I am not a driving instructor, but in my modest opinion driving is about keeping the car balanced and under control, which can only be achieved through smoothness.

How smooth can it be to slow down a car by downshifting without the appropriate use of the breaks? How does it feel when you do so as oposed to applying appropriate pressure to the brake and then downshifting? In the same lines, how balanced would your car be if you only usedthe brakes and didn't downshift for appropriate revs and acceleration / can any car in 5th gear at 1200 rpms honestly be considered balanced or under control in any situation?

As for me, based on Porsche's heritage and reputation, I would find it unnaceptable that they would build anything or add any parts to their cars that would prevent a perfectly balanced drive by a resonably skilled driver - which inevitably include efficient, smooth braking...
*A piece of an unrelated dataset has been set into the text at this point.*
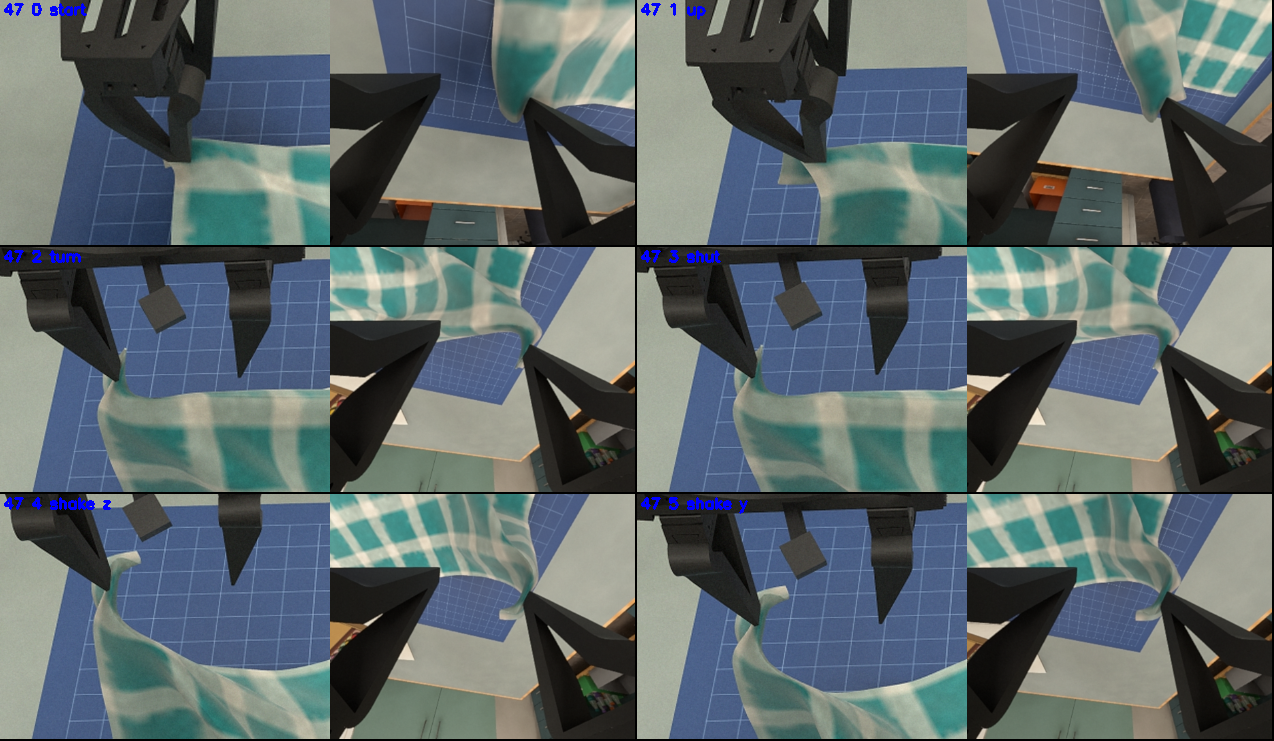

Just some humble (not so technical) thoughts,

Best,

Gustavo

Posted

look, we're not going to agree on this subject and i am tired of this 'battle of wits' with you. let's agree to disagree. you are a worthy opponent. but for the record, i did not resort to personal insults or ad hominem attacks. as i mentioned before, you have a way with words.

please drive safely. ^_^

Chris, I agree we agree to disagree on this subject but i am sincerly sorry if you feel i have personally insulted you in my posts, I did say "Your world" as a tongue in cheek comment - i assume this is where you may feel insulted.

You may have guessed, i do like lively debate but i do appologise for any offence taken - i will be more careful in future.